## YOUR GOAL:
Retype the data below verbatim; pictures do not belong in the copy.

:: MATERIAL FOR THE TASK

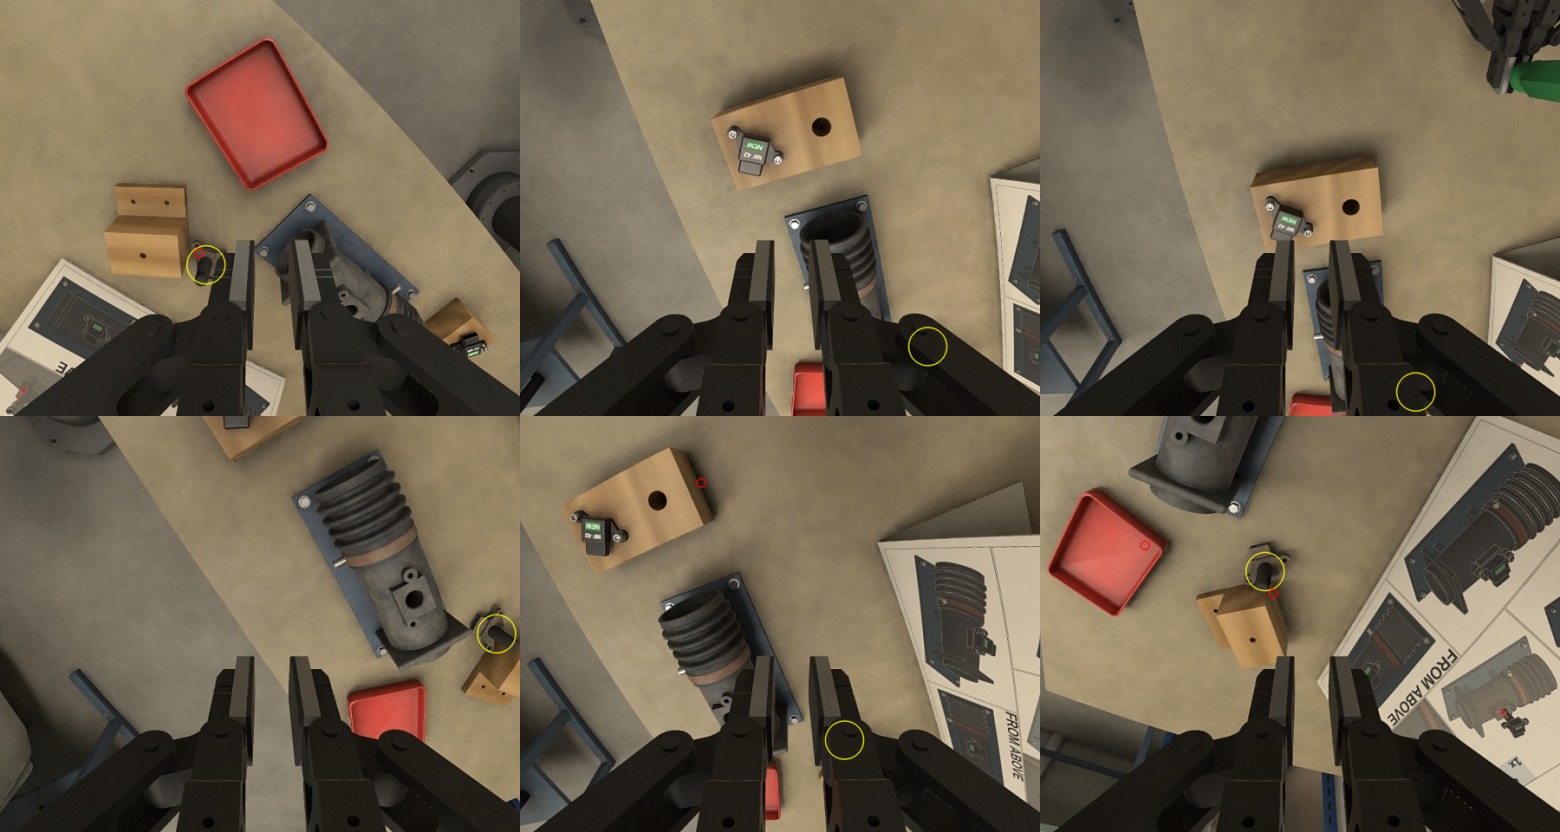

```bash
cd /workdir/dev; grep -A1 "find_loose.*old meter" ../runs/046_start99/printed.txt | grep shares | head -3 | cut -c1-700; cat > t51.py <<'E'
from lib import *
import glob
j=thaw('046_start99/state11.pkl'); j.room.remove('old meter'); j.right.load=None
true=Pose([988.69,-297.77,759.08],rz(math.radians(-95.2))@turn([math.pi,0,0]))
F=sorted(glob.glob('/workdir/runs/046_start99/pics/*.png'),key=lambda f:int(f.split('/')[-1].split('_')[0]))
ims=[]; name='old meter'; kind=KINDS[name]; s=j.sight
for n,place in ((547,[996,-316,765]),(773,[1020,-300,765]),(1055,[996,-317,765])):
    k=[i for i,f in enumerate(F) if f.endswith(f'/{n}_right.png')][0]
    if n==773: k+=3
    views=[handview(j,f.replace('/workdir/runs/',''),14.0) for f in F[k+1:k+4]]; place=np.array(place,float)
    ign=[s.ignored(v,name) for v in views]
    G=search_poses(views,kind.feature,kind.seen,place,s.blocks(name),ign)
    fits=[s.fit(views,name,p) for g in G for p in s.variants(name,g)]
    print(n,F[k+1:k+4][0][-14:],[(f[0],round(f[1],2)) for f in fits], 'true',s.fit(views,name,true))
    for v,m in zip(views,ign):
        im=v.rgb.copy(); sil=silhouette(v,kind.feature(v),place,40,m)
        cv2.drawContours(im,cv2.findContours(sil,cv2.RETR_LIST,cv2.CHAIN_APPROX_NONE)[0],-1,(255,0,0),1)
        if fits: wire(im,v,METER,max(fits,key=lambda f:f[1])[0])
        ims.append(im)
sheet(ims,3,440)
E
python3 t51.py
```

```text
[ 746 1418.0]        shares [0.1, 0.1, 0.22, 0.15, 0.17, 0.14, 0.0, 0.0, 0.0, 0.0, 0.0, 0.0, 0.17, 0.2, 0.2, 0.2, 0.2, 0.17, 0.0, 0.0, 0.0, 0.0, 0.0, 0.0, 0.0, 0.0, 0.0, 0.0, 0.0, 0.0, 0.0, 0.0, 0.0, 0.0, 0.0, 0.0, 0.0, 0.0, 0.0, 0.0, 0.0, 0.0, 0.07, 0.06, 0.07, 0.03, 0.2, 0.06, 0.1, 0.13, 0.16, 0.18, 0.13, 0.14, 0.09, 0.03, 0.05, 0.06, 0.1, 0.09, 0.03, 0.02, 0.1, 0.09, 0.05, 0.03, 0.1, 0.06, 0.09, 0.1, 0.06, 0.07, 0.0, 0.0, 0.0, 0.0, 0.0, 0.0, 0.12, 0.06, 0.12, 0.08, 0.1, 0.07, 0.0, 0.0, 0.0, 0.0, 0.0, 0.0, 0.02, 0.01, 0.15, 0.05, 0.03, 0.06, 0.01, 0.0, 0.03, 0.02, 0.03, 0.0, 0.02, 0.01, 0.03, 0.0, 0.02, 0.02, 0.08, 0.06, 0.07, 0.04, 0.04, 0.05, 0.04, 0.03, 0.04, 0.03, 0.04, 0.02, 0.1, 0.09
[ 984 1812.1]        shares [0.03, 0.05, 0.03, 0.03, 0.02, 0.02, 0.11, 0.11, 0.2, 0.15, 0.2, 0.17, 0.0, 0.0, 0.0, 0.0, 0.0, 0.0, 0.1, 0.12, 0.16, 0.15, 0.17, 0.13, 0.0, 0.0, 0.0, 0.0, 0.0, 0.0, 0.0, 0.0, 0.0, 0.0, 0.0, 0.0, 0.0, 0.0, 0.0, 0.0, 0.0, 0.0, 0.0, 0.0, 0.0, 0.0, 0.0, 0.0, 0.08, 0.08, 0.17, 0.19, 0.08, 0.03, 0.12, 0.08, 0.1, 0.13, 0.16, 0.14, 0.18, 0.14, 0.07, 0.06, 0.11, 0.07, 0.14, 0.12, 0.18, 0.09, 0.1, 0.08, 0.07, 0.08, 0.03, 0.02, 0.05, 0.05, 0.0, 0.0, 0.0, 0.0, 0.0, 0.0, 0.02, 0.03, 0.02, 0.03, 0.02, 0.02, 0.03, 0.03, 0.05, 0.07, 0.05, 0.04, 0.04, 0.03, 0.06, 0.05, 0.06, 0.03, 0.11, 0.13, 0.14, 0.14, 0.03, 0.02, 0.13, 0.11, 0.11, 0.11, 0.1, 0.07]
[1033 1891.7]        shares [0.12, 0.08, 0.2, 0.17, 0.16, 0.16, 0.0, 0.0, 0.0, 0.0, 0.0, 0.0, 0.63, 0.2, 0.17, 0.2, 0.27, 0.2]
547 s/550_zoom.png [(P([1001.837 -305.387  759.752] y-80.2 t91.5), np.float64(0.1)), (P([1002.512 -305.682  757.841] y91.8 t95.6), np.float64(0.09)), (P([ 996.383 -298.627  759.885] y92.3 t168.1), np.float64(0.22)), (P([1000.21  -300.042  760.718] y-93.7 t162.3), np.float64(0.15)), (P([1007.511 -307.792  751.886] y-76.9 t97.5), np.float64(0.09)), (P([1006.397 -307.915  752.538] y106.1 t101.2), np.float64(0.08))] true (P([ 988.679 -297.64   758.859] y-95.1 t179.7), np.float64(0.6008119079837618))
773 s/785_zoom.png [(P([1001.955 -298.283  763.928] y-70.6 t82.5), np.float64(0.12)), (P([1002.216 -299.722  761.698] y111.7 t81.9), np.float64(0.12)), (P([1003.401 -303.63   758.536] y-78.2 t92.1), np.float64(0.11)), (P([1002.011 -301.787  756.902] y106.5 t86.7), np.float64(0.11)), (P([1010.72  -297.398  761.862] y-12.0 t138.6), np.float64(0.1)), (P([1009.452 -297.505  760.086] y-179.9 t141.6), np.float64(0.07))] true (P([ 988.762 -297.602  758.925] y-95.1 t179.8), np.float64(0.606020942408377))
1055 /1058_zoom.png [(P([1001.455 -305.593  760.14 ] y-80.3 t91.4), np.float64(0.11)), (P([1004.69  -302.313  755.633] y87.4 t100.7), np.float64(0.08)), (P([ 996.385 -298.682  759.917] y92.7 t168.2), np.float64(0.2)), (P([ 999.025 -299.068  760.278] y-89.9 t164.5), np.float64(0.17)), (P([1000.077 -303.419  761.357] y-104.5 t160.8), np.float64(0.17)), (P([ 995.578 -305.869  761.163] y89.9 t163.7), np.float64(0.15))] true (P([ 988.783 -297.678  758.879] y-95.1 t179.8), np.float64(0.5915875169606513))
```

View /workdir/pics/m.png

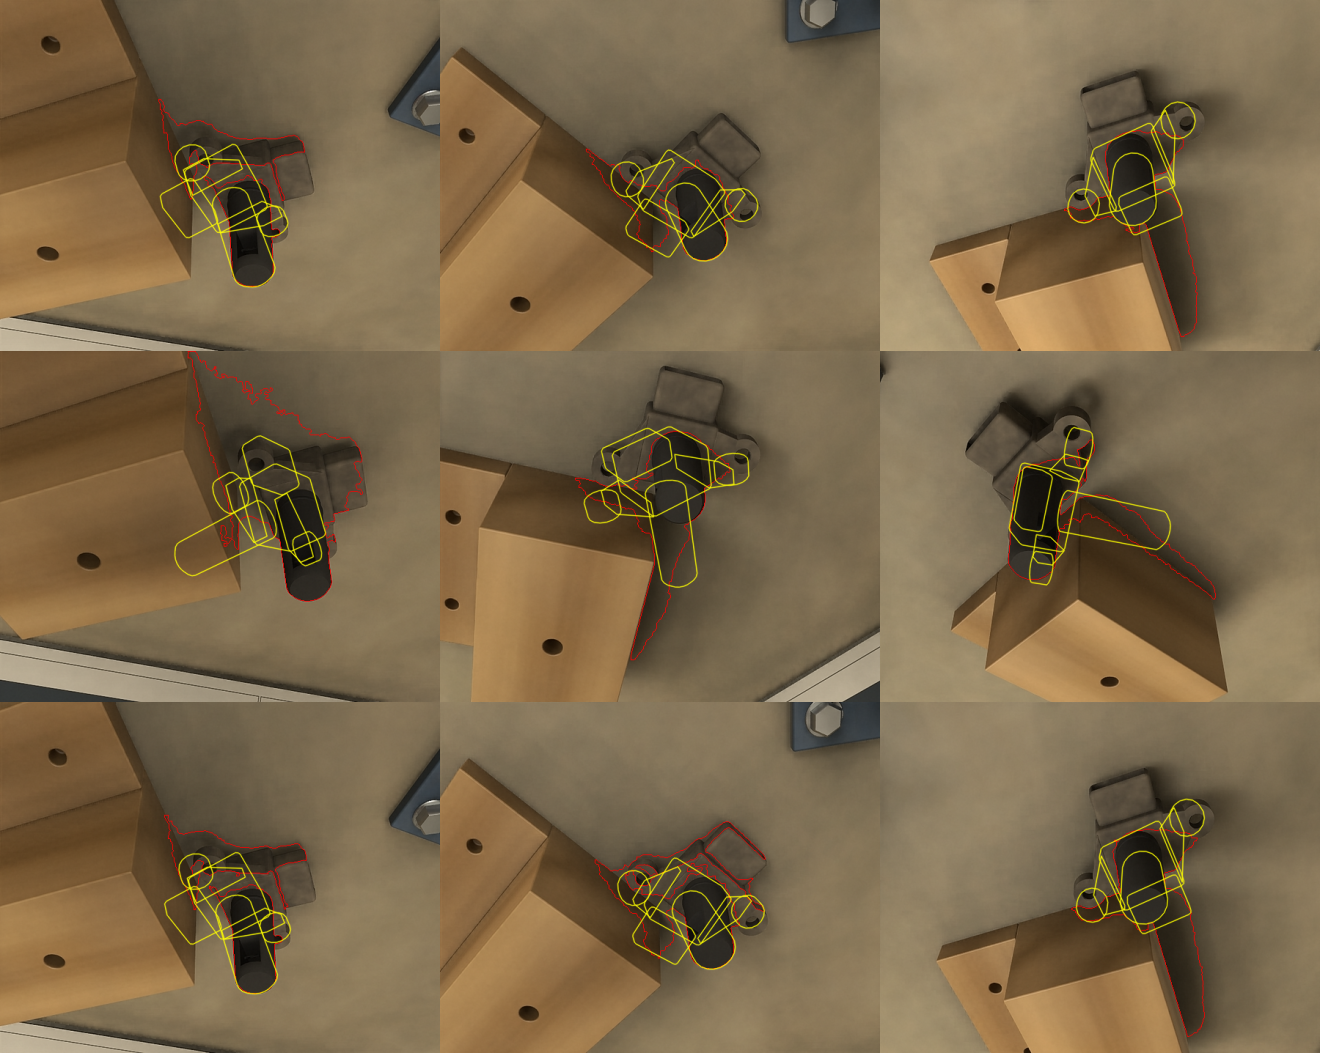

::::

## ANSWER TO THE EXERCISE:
```bash
cd /workdir/dev; grep -A1 "find_loose.*old meter" ../runs/046_start99/printed.txt | grep shares | head -3 | cut -c1-700; cat > t51.py <<'E'
from lib import *
import glob
j=thaw('046_start99/state11.pkl'); j.room.remove('old meter'); j.right.load=None
true=Pose([988.69,-297.77,759.08],rz(math.radians(-95.2))@turn([math.pi,0,0]))
F=sorted(glob.glob('/workdir/runs/046_start99/pics/*.png'),key=lambda f:int(f.split('/')[-1].split('_')[0]))
ims=[]; name='old meter'; kind=KINDS[name]; s=j.sight
for n,place in ((547,[996,-316,765]),(773,[1020,-300,765]),(1055,[996,-317,765])):
    k=[i for i,f in enumerate(F) if f.endswith(f'/{n}_right.png')][0]
    if n==773: k+=3
    views=[handview(j,f.replace('/workdir/runs/',''),14.0) for f in F[k+1:k+4]]; place=np.array(place,float)
    ign=[s.ignored(v,name) for v in views]
    G=search_poses(views,kind.feature,kind.seen,place,s.blocks(name),ign)
    fits=[s.fit(views,name,p) for g in G for p in s.variants(name,g)]
    print(n,F[k+1:k+4][0][-14:],[(f[0],round(f[1],2)) for f in fits], 'true',s.fit(views,name,true))
    for v,m in zip(views,ign):
        im=v.rgb.copy(); sil=silhouette(v,kind.feature(v),place,40,m)
        cv2.drawContours(im,cv2.findContours(sil,cv2.RETR_LIST,cv2.CHAIN_APPROX_NONE)[0],-1,(255,0,0),1)
        if fits: wire(im,v,METER,max(fits,key=lambda f:f[1])[0])
        ims.append(im)
sheet(ims,3,440)
E
python3 t51.py
```

```text
[ 746 1418.0]        shares [0.1, 0.1, 0.22, 0.15, 0.17, 0.14, 0.0, 0.0, 0.0, 0.0, 0.0, 0.0, 0.17, 0.2, 0.2, 0.2, 0.2, 0.17, 0.0, 0.0, 0.0, 0.0, 0.0, 0.0, 0.0, 0.0, 0.0, 0.0, 0.0, 0.0, 0.0, 0.0, 0.0, 0.0, 0.0, 0.0, 0.0, 0.0, 0.0, 0.0, 0.0, 0.0, 0.07, 0.06, 0.07, 0.03, 0.2, 0.06, 0.1, 0.13, 0.16, 0.18, 0.13, 0.14, 0.09, 0.03, 0.05, 0.06, 0.1, 0.09, 0.03, 0.02, 0.1, 0.09, 0.05, 0.03, 0.1, 0.06, 0.09, 0.1, 0.06, 0.07, 0.0, 0.0, 0.0, 0.0, 0.0, 0.0, 0.12, 0.06, 0.12, 0.08, 0.1, 0.07, 0.0, 0.0, 0.0, 0.0, 0.0, 0.0, 0.02, 0.01, 0.15, 0.05, 0.03, 0.06, 0.01, 0.0, 0.03, 0.02, 0.03, 0.0, 0.02, 0.01, 0.03, 0.0, 0.02, 0.02, 0.08, 0.06, 0.07, 0.04, 0.04, 0.05, 0.04, 0.03, 0.04, 0.03, 0.04, 0.02, 0.1, 0.09
[ 984 1812.1]        shares [0.03, 0.05, 0.03, 0.03, 0.02, 0.02, 0.11, 0.11, 0.2, 0.15, 0.2, 0.17, 0.0, 0.0, 0.0, 0.0, 0.0, 0.0, 0.1, 0.12, 0.16, 0.15, 0.17, 0.13, 0.0, 0.0, 0.0, 0.0, 0.0, 0.0, 0.0, 0.0, 0.0, 0.0, 0.0, 0.0, 0.0, 0.0, 0.0, 0.0, 0.0, 0.0, 0.0, 0.0, 0.0, 0.0, 0.0, 0.0, 0.08, 0.08, 0.17, 0.19, 0.08, 0.03, 0.12, 0.08, 0.1, 0.13, 0.16, 0.14, 0.18, 0.14, 0.07, 0.06, 0.11, 0.07, 0.14, 0.12, 0.18, 0.09, 0.1, 0.08, 0.07, 0.08, 0.03, 0.02, 0.05, 0.05, 0.0, 0.0, 0.0, 0.0, 0.0, 0.0, 0.02, 0.03, 0.02, 0.03, 0.02, 0.02, 0.03, 0.03, 0.05, 0.07, 0.05, 0.04, 0.04, 0.03, 0.06, 0.05, 0.06, 0.03, 0.11, 0.13, 0.14, 0.14, 0.03, 0.02, 0.13, 0.11, 0.11, 0.11, 0.1, 0.07]
[1033 1891.7]        shares [0.12, 0.08, 0.2, 0.17, 0.16, 0.16, 0.0, 0.0, 0.0, 0.0, 0.0, 0.0, 0.63, 0.2, 0.17, 0.2, 0.27, 0.2]
547 s/550_zoom.png [(P([1001.837 -305.387  759.752] y-80.2 t91.5), np.float64(0.1)), (P([1002.512 -305.682  757.841] y91.8 t95.6), np.float64(0.09)), (P([ 996.383 -298.627  759.885] y92.3 t168.1), np.float64(0.22)), (P([1000.21  -300.042  760.718] y-93.7 t162.3), np.float64(0.15)), (P([1007.511 -307.792  751.886] y-76.9 t97.5), np.float64(0.09)), (P([1006.397 -307.915  752.538] y106.1 t101.2), np.float64(0.08))] true (P([ 988.679 -297.64   758.859] y-95.1 t179.7), np.float64(0.6008119079837618))
773 s/785_zoom.png [(P([1001.955 -298.283  763.928] y-70.6 t82.5), np.float64(0.12)), (P([1002.216 -299.722  761.698] y111.7 t81.9), np.float64(0.12)), (P([1003.401 -303.63   758.536] y-78.2 t92.1), np.float64(0.11)), (P([1002.011 -301.787  756.902] y106.5 t86.7), np.float64(0.11)), (P([1010.72  -297.398  761.862] y-12.0 t138.6), np.float64(0.1)), (P([1009.452 -297.505  760.086] y-179.9 t141.6), np.float64(0.07))] true (P([ 988.762 -297.602  758.925] y-95.1 t179.8), np.float64(0.606020942408377))
1055 /1058_zoom.png [(P([1001.455 -305.593  760.14 ] y-80.3 t91.4), np.float64(0.11)), (P([1004.69  -302.313  755.633] y87.4 t100.7), np.float64(0.08)), (P([ 996.385 -298.682  759.917] y92.7 t168.2), np.float64(0.2)), (P([ 999.025 -299.068  760.278] y-89.9 t164.5), np.float64(0.17)), (P([1000.077 -303.419  761.357] y-104.5 t160.8), np.float64(0.17)), (P([ 995.578 -305.869  761.163] y89.9 t163.7), np.float64(0.15))] true (P([ 988.783 -297.678  758.879] y-95.1 t179.8), np.float64(0.5915875169606513))
```

View /workdir/pics/m.png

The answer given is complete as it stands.